According to the Korea Exchange on the 13th, the KOSPI closed at 2,550.08, down 1.63% (42.19 points) from the previous session. This is the lowest level in one and a half years since November 2020 based on the closing price. In the afternoon, the decline widened, and the index fell to the 2,540 level during the session, marking a new low for the year. Especially, with eight consecutive trading days of decline this month, concerns spread among investors that the lower band of the KOSPI might have been breached.


Previously, the securities industry had forecast the KOSPI band for May to be between 2,500 and 2,840. Korea Investment & Securities Research Center suggested a May KOSPI band of 2,640 to 2,840, Daol Investment & Securities forecasted 2,560 to 2,780, and Kiwoom Securities expected 2,600 to 2,800. Some securities firms such as Eugene Investment & Securities and Shin Young Securities either did not provide a forecast for the lower band of the KOSPI or responded that they did not know.


Contrary to investors' concerns, the securities industry is gaining momentum in the view that the Korean stock market will not fall further. This is based on the judgment that the Korean stock market has downward rigidity due to its characteristic of reflecting negative factors earlier than the U.S. stock market. In fact, on the 13th, the KOSPI index opened at 2,570.01, up 0.78% (19.93 points) from the previous trading day, showing an upward trend as of the morning.


Kim Hak-gyun, head of the Shin Young Securities Research Center, said, "I do not know where the lower band of the KOSPI is," but added, "However, even if it falls further, it seems to be a range where recovery is possible."


Lee Kyung-soo, head of the Meritz Securities Research Center, also analyzed, "Considering the diversification of the KOSPI portfolio so far and the fact that corporate earnings are still maintained at around 180 trillion won, the possibility of falling below the 2018 peak is minimal."

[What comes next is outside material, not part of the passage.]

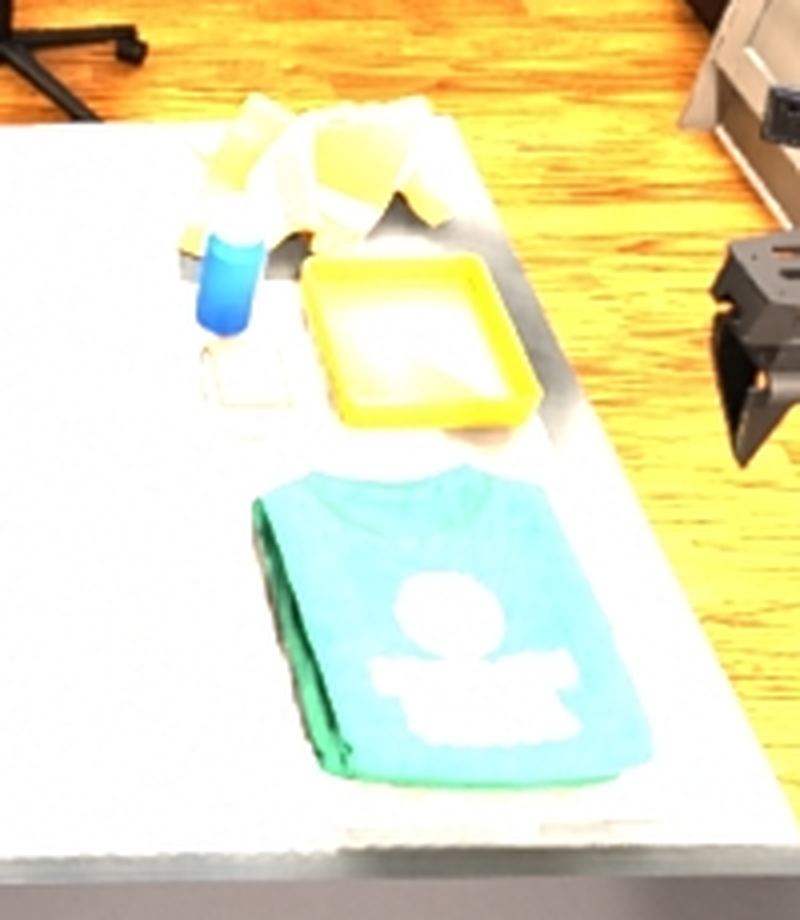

However, the consensus is that a rapid rebound in the Korean stock market will be difficult. The basis is that there are no factors necessary for a rebound. Yoon Seok-mo, head of the Samsung Securities Research Center, interpreted, "There are no positive factors for our stock market such as inflation, prolonged Russia-Ukraine conflict, China's economic slowdown and shutdowns, or additional big-step rate hikes," adding, "Volatility expansion is inevitable."



Jang Hwa-tak, head of the DB Financial Investment Research Center, forecasted, "Stock prices will rebound when the perception that the inflation rate has peaked spreads."


This content was produced with the assistance of AI translation services.